Market Strategy for Tuesday, January 22, 2001

Please note that updates will be posted to our eGroups email distribution list at: egroups.com

Good afternoon. I hope everyone had a good weekend. Here are some thoughts going forward, for this week in the markets.

The most important economic data scheduled for release this week, the Employment Cost Index, comes this Thursday. Next week features a two-day FOMC meeting, which will be the main economic event after this. For more information regarding the FOMC, please click:
federalreserve.gov

Schedule of Economic Data:

Tuesday, January 23
9:00 a.m. BTM-UBS Warburg Chain-Store Sales Index: For week of Jan. 20. Consensus Estimate: n/a. Previous: -0.3%
10:30 a.m. Redbook Retail Sales Index: For week of Jan. 20. Consensus Estimate: n/a. Previous: 2.6%
Wednesday, January 24
No economic indicators scheduled
Thursday, January 25
8:30 a.m. Employment Cost Index: Fourth Quarter. Consensus Estimate: 1.1%. Previous: 0.9%
8:30 a.m. Initial Jobless Claims: For week of Jan. 20. Consensus Estimate: 340k. Previous: 306k
10:00 a.m. Existing Home Sales: December report. Consensus Estimate: 5.04 mln. Previous: 5.22 mln (4.4%)
10:00 a.m. Fed Chairman Alan Greenspan testifies before the Senate Budget Committee
Friday, January 26
8:30 a.m. Durable Goods Orders: December report. Consensus Estimate: -2.0%. Previous: 2.5%

Let’s go over technical picture. First, we’ll take a look at the Nasdaq 100 Index. Last week, we built a scenario of a rising wedge on the daily chart, which has bearish implications. According to classic Edwards and Magee pattern theory, the minimum target, as we stated, was a test of the January 3 low, IF the wedge breaks to the downside, as it “should”:
ispeculator.com

Last Friday, price action went above the high of the wedge by a touch, and rather than thinking “breakout”, we thought “fakeout”. On this first test to the upside, the move indeed failed at the top of the wedge, on a gap up open last expiration Friday. It is therefore a fakeout, and the first event to expect is a pullback to the lower boundary of the wedge, which is not too far from here, in the 2600 zone. At the moment, we are there. What happens AFTER the pullback requires our immediate attention. We can now construct a couple of scenarios and formulate market strategy going forward.

We note some other observations of the NDX:

1. It is trading above the 20-day EMA;
2. It is testing resistance overhead supplied by the 50-day MA;
3. It is trading above the downtrend line that has been in effect since the last day of August 2000, when a test of the high of the bounce from the Spring lows failed.

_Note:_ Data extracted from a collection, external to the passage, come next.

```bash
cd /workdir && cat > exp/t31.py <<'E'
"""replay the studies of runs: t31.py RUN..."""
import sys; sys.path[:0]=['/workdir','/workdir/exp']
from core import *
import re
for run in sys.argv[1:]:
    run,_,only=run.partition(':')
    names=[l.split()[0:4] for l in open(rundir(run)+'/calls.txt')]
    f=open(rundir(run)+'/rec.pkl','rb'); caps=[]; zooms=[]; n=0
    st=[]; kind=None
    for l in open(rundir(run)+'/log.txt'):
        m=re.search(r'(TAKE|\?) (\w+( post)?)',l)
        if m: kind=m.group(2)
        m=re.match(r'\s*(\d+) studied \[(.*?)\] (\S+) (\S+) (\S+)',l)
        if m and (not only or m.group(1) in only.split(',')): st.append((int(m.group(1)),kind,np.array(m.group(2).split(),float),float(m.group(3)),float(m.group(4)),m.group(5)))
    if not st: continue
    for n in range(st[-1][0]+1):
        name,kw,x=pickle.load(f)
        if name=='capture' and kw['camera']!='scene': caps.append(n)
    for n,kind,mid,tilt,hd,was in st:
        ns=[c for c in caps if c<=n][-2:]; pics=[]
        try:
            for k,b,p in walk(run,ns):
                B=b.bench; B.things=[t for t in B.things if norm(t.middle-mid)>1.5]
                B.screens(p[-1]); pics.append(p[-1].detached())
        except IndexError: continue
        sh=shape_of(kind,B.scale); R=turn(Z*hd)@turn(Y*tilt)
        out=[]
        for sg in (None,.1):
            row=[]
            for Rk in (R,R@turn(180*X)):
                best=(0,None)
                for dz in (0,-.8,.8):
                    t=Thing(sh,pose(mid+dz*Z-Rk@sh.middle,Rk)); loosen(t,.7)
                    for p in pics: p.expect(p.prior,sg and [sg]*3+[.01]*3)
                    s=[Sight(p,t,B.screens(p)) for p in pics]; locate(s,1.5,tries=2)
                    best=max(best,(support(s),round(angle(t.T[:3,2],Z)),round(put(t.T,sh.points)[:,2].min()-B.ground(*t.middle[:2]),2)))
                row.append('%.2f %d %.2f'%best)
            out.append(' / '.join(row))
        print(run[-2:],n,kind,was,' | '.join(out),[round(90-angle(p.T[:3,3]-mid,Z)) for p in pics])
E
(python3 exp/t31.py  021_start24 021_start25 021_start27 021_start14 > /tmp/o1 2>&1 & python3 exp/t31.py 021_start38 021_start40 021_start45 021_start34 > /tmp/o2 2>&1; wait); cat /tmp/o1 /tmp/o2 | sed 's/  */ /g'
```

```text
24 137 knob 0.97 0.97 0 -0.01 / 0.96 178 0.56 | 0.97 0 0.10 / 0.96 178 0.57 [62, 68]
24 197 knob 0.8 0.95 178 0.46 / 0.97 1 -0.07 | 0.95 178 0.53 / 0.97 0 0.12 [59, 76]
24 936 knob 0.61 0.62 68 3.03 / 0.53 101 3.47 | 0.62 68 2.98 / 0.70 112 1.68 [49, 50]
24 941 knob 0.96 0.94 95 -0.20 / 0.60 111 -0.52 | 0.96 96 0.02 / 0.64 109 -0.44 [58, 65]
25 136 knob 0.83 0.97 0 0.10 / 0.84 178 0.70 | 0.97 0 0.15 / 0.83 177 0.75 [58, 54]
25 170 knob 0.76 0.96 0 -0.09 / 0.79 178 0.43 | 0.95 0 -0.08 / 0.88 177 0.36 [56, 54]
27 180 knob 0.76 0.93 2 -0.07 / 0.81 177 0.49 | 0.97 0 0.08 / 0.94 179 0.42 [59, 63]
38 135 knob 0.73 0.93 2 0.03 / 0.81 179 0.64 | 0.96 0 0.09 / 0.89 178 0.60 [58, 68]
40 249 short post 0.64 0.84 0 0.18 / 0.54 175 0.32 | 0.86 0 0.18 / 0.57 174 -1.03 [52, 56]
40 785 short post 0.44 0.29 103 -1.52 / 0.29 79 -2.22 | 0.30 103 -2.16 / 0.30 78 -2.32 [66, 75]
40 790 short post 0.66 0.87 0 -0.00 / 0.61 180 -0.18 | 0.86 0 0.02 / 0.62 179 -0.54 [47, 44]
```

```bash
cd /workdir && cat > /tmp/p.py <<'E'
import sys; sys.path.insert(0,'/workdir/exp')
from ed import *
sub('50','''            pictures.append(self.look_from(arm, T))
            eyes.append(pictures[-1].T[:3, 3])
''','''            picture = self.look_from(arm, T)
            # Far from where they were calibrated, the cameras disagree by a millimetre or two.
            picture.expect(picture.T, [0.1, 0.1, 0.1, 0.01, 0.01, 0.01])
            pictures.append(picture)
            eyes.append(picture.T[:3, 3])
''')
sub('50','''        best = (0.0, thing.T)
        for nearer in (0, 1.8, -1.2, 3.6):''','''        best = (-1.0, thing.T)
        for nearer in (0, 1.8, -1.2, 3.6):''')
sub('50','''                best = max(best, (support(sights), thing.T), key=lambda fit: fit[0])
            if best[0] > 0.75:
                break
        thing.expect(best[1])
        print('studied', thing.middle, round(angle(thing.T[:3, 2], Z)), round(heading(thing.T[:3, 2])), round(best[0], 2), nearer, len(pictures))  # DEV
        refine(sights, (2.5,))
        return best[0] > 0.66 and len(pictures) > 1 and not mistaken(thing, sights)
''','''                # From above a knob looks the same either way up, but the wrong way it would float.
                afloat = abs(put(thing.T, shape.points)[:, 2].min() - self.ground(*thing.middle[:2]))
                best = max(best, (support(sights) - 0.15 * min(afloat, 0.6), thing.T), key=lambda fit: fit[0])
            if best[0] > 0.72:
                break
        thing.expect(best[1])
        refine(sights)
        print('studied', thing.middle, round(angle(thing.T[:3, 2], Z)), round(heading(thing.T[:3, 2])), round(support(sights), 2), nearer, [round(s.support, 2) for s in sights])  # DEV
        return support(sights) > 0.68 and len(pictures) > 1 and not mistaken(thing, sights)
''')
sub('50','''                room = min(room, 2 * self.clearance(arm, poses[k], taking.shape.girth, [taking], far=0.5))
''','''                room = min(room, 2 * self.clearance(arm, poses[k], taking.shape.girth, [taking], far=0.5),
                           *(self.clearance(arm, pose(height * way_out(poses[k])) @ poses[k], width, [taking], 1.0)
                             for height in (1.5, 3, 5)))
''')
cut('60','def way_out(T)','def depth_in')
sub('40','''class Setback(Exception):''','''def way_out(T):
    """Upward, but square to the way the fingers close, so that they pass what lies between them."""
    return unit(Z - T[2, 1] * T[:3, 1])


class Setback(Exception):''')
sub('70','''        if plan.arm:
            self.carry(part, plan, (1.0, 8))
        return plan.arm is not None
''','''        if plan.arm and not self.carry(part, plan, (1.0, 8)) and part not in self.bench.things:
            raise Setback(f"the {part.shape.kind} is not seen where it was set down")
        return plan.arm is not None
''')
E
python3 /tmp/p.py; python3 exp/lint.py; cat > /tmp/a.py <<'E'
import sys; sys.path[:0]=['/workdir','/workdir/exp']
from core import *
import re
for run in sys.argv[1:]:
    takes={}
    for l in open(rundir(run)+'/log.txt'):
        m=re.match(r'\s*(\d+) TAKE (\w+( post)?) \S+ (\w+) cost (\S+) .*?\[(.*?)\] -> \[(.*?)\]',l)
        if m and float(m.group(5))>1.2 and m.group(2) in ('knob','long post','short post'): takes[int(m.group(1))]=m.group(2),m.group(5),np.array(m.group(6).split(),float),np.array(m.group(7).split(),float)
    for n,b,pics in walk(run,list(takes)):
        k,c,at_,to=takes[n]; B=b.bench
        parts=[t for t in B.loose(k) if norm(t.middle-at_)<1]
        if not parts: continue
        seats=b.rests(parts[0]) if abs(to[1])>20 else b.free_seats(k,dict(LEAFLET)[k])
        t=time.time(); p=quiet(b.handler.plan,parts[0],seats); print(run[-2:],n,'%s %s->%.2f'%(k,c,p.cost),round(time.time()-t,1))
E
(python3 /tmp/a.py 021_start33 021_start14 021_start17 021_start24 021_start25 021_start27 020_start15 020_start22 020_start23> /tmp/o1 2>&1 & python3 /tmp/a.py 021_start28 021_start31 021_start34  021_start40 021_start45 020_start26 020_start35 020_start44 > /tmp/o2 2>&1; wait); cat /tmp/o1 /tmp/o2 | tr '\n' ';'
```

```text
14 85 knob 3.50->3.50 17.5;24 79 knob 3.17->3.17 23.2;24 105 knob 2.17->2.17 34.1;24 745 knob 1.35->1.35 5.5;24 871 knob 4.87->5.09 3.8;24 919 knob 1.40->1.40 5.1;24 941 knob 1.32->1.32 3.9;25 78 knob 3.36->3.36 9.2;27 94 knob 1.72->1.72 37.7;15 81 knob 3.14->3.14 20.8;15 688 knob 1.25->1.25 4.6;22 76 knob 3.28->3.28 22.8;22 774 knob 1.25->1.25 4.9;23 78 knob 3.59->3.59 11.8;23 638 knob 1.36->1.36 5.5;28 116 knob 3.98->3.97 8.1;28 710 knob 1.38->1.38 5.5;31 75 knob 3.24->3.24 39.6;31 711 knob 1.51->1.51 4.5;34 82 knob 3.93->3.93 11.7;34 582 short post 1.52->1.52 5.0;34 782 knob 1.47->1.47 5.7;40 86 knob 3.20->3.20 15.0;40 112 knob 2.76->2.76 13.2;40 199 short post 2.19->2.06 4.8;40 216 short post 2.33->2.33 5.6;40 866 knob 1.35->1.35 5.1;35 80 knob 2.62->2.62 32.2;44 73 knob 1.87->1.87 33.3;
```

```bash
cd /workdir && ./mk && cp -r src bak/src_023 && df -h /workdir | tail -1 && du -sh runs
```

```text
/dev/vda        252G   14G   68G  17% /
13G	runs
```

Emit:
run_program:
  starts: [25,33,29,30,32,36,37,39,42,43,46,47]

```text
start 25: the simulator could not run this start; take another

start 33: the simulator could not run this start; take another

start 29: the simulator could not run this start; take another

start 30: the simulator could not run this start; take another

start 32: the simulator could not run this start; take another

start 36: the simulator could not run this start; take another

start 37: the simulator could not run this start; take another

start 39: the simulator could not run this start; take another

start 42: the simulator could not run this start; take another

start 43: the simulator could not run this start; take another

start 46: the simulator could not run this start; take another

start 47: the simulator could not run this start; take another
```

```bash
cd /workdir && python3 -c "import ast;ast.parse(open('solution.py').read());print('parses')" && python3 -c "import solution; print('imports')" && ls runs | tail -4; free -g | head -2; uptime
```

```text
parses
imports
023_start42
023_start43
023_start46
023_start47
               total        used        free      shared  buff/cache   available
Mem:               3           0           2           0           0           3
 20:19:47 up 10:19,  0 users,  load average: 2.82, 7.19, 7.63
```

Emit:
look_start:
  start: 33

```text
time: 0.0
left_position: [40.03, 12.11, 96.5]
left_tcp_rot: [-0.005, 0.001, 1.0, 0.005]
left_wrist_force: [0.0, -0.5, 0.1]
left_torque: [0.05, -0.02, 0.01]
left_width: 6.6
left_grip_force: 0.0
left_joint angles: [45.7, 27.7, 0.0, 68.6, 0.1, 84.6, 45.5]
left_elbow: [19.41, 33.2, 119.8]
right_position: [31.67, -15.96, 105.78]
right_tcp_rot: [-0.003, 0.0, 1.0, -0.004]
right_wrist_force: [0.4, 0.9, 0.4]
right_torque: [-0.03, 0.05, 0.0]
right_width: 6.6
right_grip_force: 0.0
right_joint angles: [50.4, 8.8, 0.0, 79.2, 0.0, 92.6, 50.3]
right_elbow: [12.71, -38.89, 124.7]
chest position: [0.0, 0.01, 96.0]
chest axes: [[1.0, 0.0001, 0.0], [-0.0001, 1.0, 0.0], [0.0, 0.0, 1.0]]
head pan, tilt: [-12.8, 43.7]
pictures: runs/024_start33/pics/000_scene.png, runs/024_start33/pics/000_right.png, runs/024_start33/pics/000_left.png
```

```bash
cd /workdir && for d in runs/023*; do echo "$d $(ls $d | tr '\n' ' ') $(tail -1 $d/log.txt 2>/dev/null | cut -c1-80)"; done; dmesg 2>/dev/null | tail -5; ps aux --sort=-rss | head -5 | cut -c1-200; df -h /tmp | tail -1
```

As traders, we are neutral when it comes to the market. We are not required to render moral or any other kind of judgements vis a vis going long or short. We rely on the analysis of supply and demand and use price and volume to help us in this endeavor. It if wants to go up, we will position ourselves to buy. If it wants to go down, we position ourselves to sell. That’s is the trader’s job. In my analysis, I simply construct a couple of scenarios and my only concern is to find the appropriate spot to wait for the train to come. Preferably, I find a SPEEDING train going in my direction, and as it passes my way, I hitch myself to the side, James Bond style and go as far as it will take me.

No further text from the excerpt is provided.